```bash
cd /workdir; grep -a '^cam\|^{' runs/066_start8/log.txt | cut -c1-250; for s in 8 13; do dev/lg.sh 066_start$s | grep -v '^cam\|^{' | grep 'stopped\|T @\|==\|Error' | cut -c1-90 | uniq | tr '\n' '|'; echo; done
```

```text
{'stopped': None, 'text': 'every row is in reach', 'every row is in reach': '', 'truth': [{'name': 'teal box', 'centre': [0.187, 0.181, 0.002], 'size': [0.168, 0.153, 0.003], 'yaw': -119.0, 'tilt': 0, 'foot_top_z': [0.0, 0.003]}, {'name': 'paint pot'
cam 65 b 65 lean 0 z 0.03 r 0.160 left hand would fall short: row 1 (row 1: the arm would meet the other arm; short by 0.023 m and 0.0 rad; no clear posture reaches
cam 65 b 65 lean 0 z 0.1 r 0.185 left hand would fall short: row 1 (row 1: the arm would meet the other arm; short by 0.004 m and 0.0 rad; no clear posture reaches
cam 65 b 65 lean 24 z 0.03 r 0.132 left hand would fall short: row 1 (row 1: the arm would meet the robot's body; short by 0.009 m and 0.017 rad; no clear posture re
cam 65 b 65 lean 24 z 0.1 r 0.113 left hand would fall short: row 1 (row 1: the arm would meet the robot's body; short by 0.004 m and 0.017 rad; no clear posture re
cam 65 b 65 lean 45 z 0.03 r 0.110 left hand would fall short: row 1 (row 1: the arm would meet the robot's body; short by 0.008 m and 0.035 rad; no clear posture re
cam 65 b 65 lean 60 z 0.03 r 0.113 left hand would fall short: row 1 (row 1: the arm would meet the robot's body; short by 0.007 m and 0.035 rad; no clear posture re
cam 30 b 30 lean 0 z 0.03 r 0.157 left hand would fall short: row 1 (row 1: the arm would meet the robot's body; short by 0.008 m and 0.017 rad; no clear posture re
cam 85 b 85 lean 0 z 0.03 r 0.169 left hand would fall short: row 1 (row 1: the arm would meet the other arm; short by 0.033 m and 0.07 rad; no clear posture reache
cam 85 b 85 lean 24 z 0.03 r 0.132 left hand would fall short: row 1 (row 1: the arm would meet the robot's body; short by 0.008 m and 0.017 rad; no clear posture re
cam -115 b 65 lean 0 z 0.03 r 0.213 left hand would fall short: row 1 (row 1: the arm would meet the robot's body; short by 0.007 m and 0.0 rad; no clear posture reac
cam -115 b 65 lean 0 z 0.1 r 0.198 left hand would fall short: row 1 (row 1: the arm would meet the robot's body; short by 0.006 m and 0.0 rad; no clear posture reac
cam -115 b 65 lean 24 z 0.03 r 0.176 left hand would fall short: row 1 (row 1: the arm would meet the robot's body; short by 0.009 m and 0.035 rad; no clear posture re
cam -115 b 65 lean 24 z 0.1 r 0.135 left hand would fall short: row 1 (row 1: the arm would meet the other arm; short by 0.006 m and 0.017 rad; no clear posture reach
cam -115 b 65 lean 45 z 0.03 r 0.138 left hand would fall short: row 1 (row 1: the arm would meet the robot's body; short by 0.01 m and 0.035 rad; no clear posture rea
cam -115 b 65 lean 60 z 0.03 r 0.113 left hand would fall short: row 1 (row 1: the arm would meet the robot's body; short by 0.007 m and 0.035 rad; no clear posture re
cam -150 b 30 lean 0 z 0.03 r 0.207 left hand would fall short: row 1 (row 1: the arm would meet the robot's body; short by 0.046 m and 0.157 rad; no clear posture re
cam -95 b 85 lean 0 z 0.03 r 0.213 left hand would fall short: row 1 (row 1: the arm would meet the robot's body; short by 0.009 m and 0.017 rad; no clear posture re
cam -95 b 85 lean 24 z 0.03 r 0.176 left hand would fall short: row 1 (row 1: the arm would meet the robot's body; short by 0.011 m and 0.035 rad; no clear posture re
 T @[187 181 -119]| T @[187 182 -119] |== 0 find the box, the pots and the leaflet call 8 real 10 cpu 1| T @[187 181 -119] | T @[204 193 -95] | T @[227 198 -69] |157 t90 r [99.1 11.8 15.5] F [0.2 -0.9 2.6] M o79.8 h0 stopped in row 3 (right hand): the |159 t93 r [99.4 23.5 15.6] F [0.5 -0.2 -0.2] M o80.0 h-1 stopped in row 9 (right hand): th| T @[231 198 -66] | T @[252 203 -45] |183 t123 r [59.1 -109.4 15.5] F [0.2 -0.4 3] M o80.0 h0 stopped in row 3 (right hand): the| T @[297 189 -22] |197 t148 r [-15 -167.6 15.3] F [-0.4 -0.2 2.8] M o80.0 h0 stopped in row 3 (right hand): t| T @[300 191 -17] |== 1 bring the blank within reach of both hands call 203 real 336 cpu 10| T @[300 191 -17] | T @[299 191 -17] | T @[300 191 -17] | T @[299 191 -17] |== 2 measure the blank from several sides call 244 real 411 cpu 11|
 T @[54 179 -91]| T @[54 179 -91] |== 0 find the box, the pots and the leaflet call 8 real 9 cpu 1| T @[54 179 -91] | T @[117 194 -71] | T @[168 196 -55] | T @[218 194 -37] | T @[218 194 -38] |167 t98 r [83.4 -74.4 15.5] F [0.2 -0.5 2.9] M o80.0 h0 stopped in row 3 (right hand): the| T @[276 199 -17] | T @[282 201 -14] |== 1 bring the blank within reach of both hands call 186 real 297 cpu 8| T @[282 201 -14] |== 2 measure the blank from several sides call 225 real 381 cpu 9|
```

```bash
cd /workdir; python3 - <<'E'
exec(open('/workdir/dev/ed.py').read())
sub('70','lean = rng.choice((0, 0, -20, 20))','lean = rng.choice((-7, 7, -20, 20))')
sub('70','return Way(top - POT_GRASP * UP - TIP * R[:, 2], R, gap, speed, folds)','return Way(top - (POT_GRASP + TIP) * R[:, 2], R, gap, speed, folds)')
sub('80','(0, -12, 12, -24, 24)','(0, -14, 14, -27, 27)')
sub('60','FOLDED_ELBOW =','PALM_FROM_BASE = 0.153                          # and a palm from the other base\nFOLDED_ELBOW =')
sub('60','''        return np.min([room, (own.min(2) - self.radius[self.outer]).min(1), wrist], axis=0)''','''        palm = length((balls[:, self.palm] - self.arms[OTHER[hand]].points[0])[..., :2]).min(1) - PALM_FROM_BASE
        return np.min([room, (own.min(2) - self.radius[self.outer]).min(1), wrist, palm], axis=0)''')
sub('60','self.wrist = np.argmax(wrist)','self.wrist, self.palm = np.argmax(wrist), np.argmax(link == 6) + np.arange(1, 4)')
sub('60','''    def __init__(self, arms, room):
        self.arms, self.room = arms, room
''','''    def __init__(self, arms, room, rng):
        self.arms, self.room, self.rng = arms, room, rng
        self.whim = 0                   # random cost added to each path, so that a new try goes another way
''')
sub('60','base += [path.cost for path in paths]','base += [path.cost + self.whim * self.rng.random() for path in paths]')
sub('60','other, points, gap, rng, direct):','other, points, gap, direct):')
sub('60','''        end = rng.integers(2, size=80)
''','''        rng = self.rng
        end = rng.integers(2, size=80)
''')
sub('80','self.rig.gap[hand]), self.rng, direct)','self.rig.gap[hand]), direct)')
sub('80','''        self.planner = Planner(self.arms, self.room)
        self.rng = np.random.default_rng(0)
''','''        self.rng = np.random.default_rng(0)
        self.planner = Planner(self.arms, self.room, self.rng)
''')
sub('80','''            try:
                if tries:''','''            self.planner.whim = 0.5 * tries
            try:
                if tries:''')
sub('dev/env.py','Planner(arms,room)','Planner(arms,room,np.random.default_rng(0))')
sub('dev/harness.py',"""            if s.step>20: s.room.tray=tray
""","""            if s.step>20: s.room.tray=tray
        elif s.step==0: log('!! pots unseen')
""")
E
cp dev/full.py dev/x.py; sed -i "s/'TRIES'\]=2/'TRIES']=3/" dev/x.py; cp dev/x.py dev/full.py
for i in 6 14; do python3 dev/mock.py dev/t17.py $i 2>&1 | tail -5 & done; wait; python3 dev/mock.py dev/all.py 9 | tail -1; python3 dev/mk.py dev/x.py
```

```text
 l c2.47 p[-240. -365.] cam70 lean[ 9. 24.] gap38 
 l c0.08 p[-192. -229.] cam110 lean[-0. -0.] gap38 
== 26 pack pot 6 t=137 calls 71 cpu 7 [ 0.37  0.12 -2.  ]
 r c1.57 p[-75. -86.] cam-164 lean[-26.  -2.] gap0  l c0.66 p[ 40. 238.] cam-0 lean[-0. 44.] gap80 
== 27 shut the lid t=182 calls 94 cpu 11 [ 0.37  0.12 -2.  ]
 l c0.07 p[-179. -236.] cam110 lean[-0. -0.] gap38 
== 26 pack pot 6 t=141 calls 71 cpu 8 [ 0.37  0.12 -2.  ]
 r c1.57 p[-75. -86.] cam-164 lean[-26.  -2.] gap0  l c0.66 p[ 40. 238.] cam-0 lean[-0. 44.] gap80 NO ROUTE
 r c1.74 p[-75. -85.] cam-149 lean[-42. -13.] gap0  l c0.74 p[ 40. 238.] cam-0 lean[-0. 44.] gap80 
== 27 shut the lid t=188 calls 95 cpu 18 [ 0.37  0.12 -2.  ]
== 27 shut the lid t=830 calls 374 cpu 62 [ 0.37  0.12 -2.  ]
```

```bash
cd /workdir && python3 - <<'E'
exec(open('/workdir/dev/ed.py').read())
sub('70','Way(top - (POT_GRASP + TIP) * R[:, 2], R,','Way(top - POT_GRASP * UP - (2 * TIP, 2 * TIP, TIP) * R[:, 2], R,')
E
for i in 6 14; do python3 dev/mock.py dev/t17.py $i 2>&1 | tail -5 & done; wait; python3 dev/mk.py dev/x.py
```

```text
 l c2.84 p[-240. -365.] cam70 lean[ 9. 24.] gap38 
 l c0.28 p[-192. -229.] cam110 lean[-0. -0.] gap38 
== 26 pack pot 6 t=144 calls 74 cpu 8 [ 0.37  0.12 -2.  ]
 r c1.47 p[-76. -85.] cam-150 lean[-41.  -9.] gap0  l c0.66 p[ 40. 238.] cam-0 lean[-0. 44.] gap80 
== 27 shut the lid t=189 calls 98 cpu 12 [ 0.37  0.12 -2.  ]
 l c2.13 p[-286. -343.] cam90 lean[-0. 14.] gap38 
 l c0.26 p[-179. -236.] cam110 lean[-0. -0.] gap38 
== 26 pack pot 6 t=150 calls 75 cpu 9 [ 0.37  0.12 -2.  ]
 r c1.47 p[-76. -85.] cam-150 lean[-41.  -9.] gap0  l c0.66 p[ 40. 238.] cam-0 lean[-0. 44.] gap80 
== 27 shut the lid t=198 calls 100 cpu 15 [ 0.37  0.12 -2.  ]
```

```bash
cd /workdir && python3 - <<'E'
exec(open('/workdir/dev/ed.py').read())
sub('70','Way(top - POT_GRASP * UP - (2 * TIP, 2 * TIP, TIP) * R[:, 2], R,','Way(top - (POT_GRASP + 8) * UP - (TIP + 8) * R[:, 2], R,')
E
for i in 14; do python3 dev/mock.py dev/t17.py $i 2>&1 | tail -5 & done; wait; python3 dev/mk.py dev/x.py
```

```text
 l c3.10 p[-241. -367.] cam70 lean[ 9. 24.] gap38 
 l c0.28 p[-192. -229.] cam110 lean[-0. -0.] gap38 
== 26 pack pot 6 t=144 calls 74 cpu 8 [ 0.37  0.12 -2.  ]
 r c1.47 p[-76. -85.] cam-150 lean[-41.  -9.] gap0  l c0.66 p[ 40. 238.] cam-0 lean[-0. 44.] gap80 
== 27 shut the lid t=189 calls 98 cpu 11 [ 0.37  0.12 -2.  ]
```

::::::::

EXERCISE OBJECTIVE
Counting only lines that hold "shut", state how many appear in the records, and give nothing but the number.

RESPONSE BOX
6